Belgique

Bruxelles : mobilisation du secteur de l’accueil contre 1000 places d’hébergement supprimées

Les inquiétudes grandissent autour de la situation des sans-abri à Bruxelles, alors que les organisateurs alertent sur la réduction drastique des places d’hébergement. Actuellement, un quart des 4000 places disponibles a été supprimé, entraînant des conséquences alarmantes. En juillet, le Samusocial a refusé 244 des 299 demandes d’hébergement, ce qui représente un taux de refus de plus de 83,5 % par rapport au mois précédent. Parmi les familles concernées, 238 enfants, dont 65 bébés de moins de deux ans, se retrouvent sans solution. Parallèlement, BelRefugees fait état de 1555 personnes sur liste d’attente, tandis que le centre Amran, qui accueillait 66 mineurs non accompagnés, a fermé ses portes le 1er août, entraînant la perte d’une vingtaine d’emplois.

Au sein du Samusocial, on constate que 40 % des personnes actuellement refusées sont des familles avec des nourrissons.

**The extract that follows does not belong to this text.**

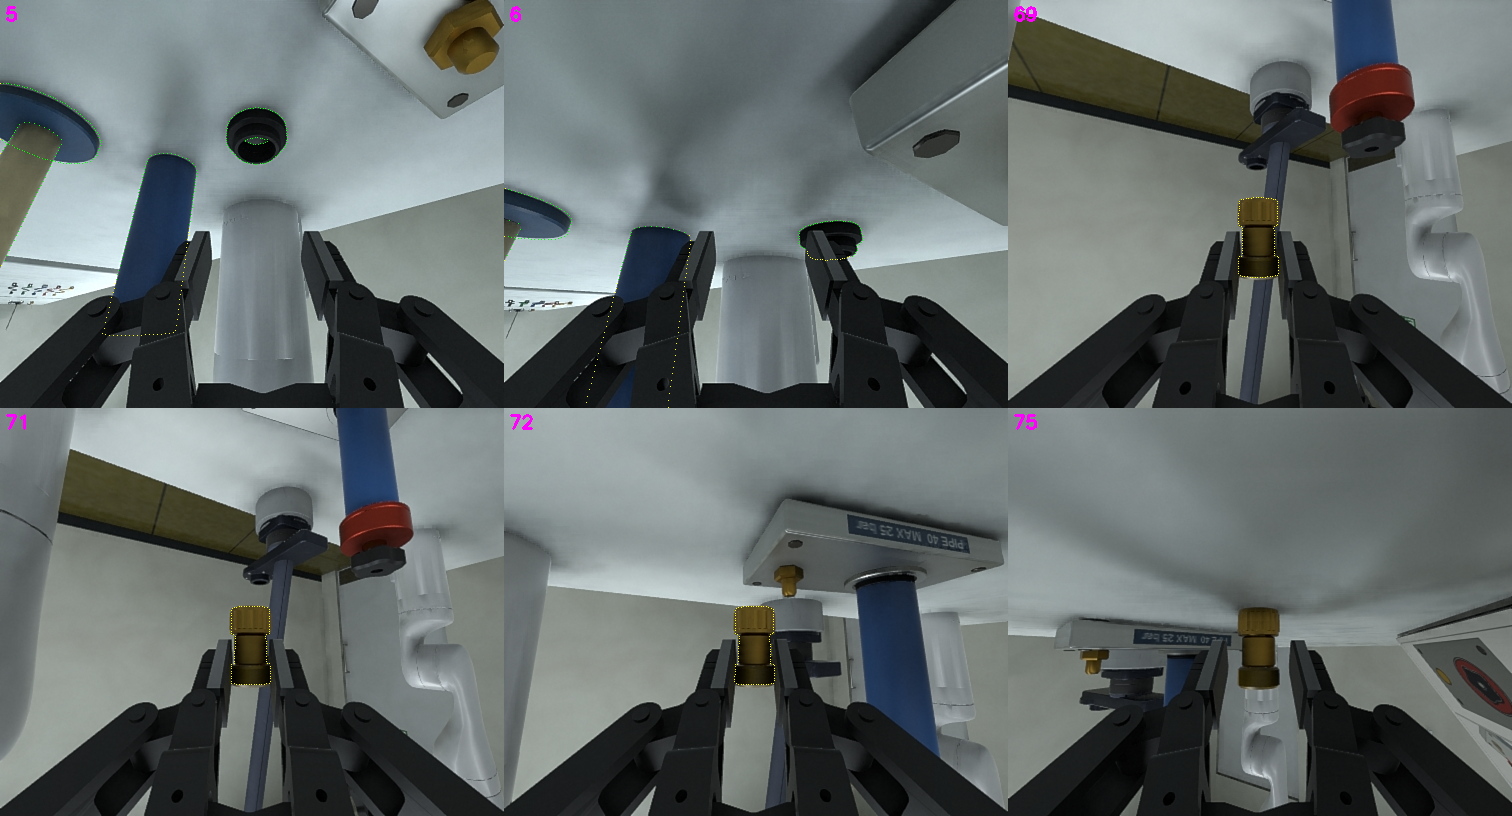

Si la situation perdure, il ne restera que 200 places pour les hommes isolés à partir du 1er octobre. L’AMA met en garde contre la suppression de 1000 places, qui pourrait menacer des centaines d’emplois dans le secteur.

Les craintes de licenciements et de recours à des plans de départ volontaires se font sentir. Les organisateurs redoutent également une pression accrue sur l’ensemble des services d’aide, incluant les services de rue, les maisons d’accueil, ainsi que les CPAS et les hôpitaux. Ils préviennent que les personnes sans solution pourraient se retrouver à passer plusieurs semaines dans la rue, dans les stations de métro ou dans les parcs. L’AMA qualifie cette réduction des capacités d’un « choix de société », tandis que Synova souligne la fragilisation d’un secteur déjà sous tension, affectant les missions d’accueil, d’écoute et d’accompagnement social.

Les organisations craignent également l’émergence de nouveaux campements de fortune. Elles demandent le maintien des places et des emplois, ainsi qu’un report des fermetures jusqu’au 31 mars, afin de traverser l’hiver et d’initier un dialogue réel avec les autorités. Elles estiment que fermer des capacités maintenant pourrait entraîner des coûts plus élevés si ces places devaient être rouvertes en pleine hiver.

En 2024, le nombre de personnes sans domicile à Bruxelles a atteint 9777, soit une augmentation de 25 % par rapport à 2022, avec environ 1000 personnes dormant effectivement dans la rue. Les organisateurs craignent que ce chiffre ne double si les fermetures se concrétisent. Un nouveau dénombrement est prévu pour le mois d’octobre.